刘凯1，王艳1，王天姝2，贺春月3，代航1，于波1，袁雪娇1，叶正兴1，王毅1，许华青4，孟双1，叶长芸1

（1.传染病预防控制国家重点实验室，中国疾病预防控制中心传染病预防控制所，北京 102206；2.贵州省黔南州人民医院检验科，贵州 558000；3. 湖南省怀化市妇幼保健院， 湖南怀化 418000；4．贵阳医学院微生物学教研室，贵州贵阳 550004）

为了初步探索猪的李斯特菌携带情况以及屠宰加工环境中污染的可能性，并进一步对分离到的单增李斯特菌进行分型分析，以了解其分子流行病学特征，为预防控制食源性李斯特菌病提供参考。2011年3月至2012年2月每月月初定点采集某一屠宰场的猪粪便标本和加工场所环境水样标本，进行李斯特菌的病原学分离，对分离到的单增李斯特菌进行血清分型、多位点序列分型（MLST）和脉冲场电泳分型（PFGE）分析。1322份猪粪便标本和104份环境标本中，共分离到7株单增李斯特菌、56株无害李斯特菌。5株单增李斯特菌属于1/2c血清型（ST9型），1株1/2a血清型（ST199型），1株1/2b血清型（ST5型）。4株1/2c型菌株具有完全相同的PFEG带型，与另外1株1/2c型菌株具有相似带型，而与其他2株菌株（分别为1/2a型和1/2b型）的带型具有较大差异。猪的单增李斯特菌携带率较低，但存在污染加工环境的可能性，进而导致生猪肉食品受到污染。对屠宰及加工场所采取有效的消毒灭菌措施能够避免单增李斯特菌的污染和传播。

单增李斯特菌；猪粪便标本；分子分型

单增李斯特菌（Listeria monocytogenes）是一种重要的食源性病原菌，能引起李斯特菌病。该菌广泛分布于各种环境中，如一些野生或家养的牲畜、鸟类、昆虫、土壤、污水以及蔬菜中[1]。感染该菌后，能够使免疫力低下人群出现败血症、脑膜炎等较为严重的感染症状，导致孕妇流产、胎儿早产或死产、新生儿脑膜炎和败血症。免疫力正常人群，在食入一定量单增李斯特菌污染的食品后，也可能会出现发热性胃肠炎症状[2]。

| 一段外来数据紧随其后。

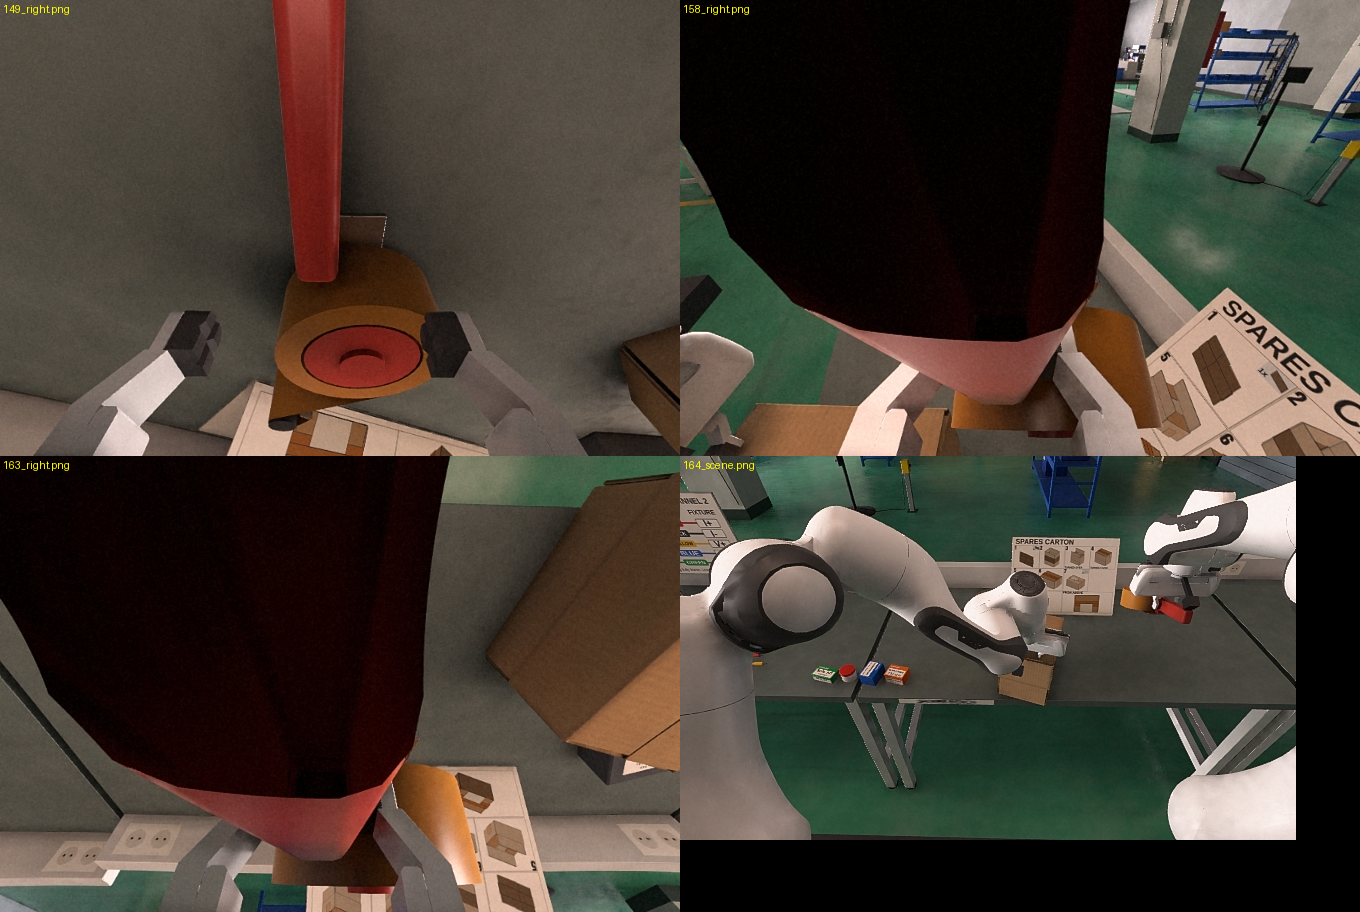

单增李斯特菌是我国食源性病原菌监测的必检项目之一，各地食品检测结果显示肉类食品中单增李斯特菌的污染率较高[3-4]。导致肉类食品污染有两种可能：食用动物本身携带了单增李斯特菌；在动物屠宰及肉类加工过程中被外源单增李斯特菌污染。为了解进入市场前猪的单增李斯特菌携带情况以及对加工环境污染的可能性，本研究选择一个生猪屠宰场进行了连续一年的采样及病原检测。每月采集猪的粪便及环境标本，针对李斯特菌进行分离鉴定，并对分离到的单增李斯特菌进行了血清型与分子分型分析。

1 材料与方法

1.1 标本采集 2011年3月至2012年2月，每月（1-6日）于某屠宰场进行猪粪便标本及环境标本采集。该屠宰场规模较大，每日屠宰量约为3000头，采集的地点集中在内脏分离车间。共采集到1322份猪粪便标本，104份环境标本（取自台面水和地面污水）。

1.2 菌株分离培养 无菌棉签多点蘸取粪便标本，环境水样标本吸取500μL，接种至5 mL Halffraser增菌液，30℃，220 r/min恒温摇床培养24 h。将Half-fraser增菌液中的培养物接种至Fraser增菌液，30℃，220 r/min恒温摇床培养24 h。将Fraser增菌液中的培养物接种至李斯特菌显色固体培养基37℃培养24 h，挑取可疑菌落（周围有透明圈的蓝色菌落和没有透明圈的蓝色菌落）至脑心浸液固体培养基中纯化。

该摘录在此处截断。